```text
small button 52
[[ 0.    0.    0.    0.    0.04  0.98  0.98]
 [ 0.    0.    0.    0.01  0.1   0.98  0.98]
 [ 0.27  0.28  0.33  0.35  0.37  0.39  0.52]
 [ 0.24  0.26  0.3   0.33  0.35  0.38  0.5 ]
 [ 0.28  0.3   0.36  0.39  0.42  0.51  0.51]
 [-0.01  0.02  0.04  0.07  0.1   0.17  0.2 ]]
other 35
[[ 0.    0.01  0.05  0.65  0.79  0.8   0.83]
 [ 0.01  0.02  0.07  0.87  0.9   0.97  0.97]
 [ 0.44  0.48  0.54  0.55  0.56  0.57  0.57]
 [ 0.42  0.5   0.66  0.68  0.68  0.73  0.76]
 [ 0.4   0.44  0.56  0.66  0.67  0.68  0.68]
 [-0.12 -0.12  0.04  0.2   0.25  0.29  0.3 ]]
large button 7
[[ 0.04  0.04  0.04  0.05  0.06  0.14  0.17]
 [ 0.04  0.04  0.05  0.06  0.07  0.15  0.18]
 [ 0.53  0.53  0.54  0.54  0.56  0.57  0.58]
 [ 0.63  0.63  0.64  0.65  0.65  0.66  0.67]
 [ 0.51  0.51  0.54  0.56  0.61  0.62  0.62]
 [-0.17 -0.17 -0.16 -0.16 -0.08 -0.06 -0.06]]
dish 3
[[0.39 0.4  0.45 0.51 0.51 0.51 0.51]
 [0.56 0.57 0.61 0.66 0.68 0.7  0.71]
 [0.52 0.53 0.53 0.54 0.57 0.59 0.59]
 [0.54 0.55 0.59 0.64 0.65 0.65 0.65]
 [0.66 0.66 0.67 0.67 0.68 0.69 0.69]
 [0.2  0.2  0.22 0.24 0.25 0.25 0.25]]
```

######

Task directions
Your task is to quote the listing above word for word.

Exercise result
```text
small button 52
[[ 0.    0.    0.    0.    0.04  0.98  0.98]
 [ 0.    0.    0.    0.01  0.1   0.98  0.98]
 [ 0.27  0.28  0.33  0.35  0.37  0.39  0.52]
 [ 0.24  0.26  0.3   0.33  0.35  0.38  0.5 ]
 [ 0.28  0.3   0.36  0.39  0.42  0.51  0.51]
 [-0.01  0.02  0.04  0.07  0.1   0.17  0.2 ]]
other 35
[[ 0.    0.01  0.05  0.65  0.79  0.8   0.83]
 [ 0.01  0.02  0.07  0.87  0.9   0.97  0.97]
 [ 0.44  0.48  0.54  0.55  0.56  0.57  0.57]
 [ 0.42  0.5   0.66  0.68  0.68  0.73  0.76]
 [ 0.4   0.44  0.56  0.66  0.67  0.68  0.68]
 [-0.12 -0.12  0.04  0.2   0.25  0.29  0.3 ]]
large button 7
[[ 0.04  0.04  0.04  0.05  0.06  0.14  0.17]
 [ 0.04  0.04  0.05  0.06  0.07  0.15  0.18]
 [ 0.53  0.53  0.54  0.54  0.56  0.57  0.58]
 [ 0.63  0.63  0.64  0.65  0.65  0.66  0.67]
 [ 0.51  0.51  0.54  0.56  0.61  0.62  0.62]
 [-0.17 -0.17 -0.16 -0.16 -0.08 -0.06 -0.06]]
dish 3
[[0.39 0.4  0.45 0.51 0.51 0.51 0.51]
 [0.56 0.57 0.61 0.66 0.68 0.7  0.71]
 [0.52 0.53 0.53 0.54 0.57 0.59 0.59]
 [0.54 0.55 0.59 0.64 0.65 0.65 0.65]
 [0.66 0.66 0.67 0.67 0.68 0.69 0.69]
 [0.2  0.2  0.22 0.24 0.25 0.25 0.25]]
```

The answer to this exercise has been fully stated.